Les dialogues sont vifs et brillants, très fins psychologiquement, Nathan Hill détruit à la massue le rêve américain, ses totems et ses tabous. Il tire entre autres à la sulfateuse sur les racines idéologiques du culte de la « bienveillance » généralisée du tertiaire. Fait la nique aux parents gavés de discours psy et incapables d’élever correctement leurs enfants. Dénonce les faux amateurs d’art que seul guide l’appât du gain.
Le temps de la contemplation gratuite d’un paysage est révolu, se désole Jack qui avait un idéal créatif. C’est comme ces grandes prairies qu’on ne regarde plus et qui sont pourtant le fruit d’un labeur harassant.

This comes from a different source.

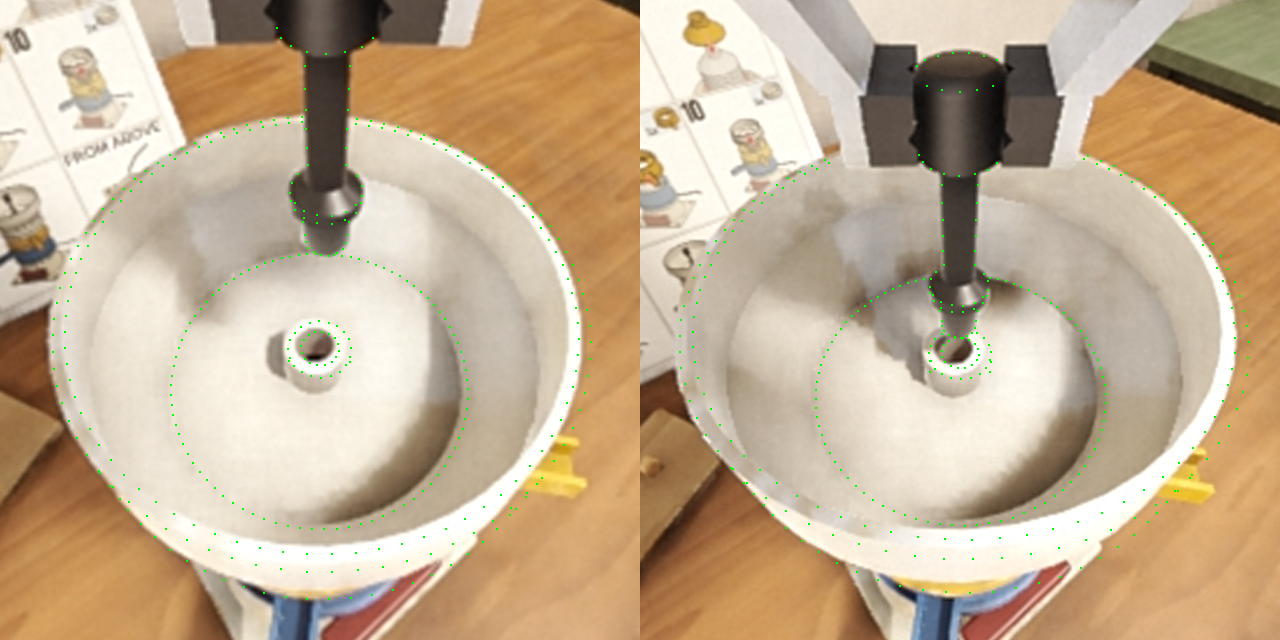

Le roman est entrecoupé des souvenirs d’enfance de Jack et Élisabeth qui, s’ils ont un passé fort différent socialement (et la question de la classe sociale est également clef dans ce texte), n’en demeurent pas moins tous deux des enfants de parents défaillants. Élisabeth a grandi dans une famille richissime mais avec des parents qui ne la considéraient pas et surtout un père qui « avait besoin [qu’elle] échoue pour se sentir bien ». Jack était un enfant malade et malingre que ses parents pensaient voir mourir à tout instant. Ces flash back sur l’enfance m’ont semblé un sommet de mélancolie.
Nathan Hill, issu d’une famille de paysans, nous livre enfin des considérations nombreuses sur l’agriculture dans le Midwest (qui m’ont ennuyée au plus haut point) qui constituent des longueurs assez harassantes.
Je trouve regrettable que l’auteur ait voulu en faire autant de caisses pour exprimer certaines choses, comme les livres que cite Elisabeth de mémoire concernant les préceptes éducatifs donnés à son fils et qui sont un inventaire à la Prévert vraiment excessif.
En dehors de cela, c’est un roman dense et intelligent, un vrai roman américain (fort bien traduit par Nathalie Bru) qui a du souffle et de l’ampleur et qui ne peut que séduire malgré ses longueurs (648 pages !) grâce aux thèmes universels qu’il aborde : l’art, le fonctionnement du cerveau, le couple longue durée, l’éducation, la liberté, la nature, la peinture et le regard que l’on porte sur ce monde de fous.
Il y a tout un monde derrière ces collines. Un jour tu le verras. Un jour tu trouveras ta place.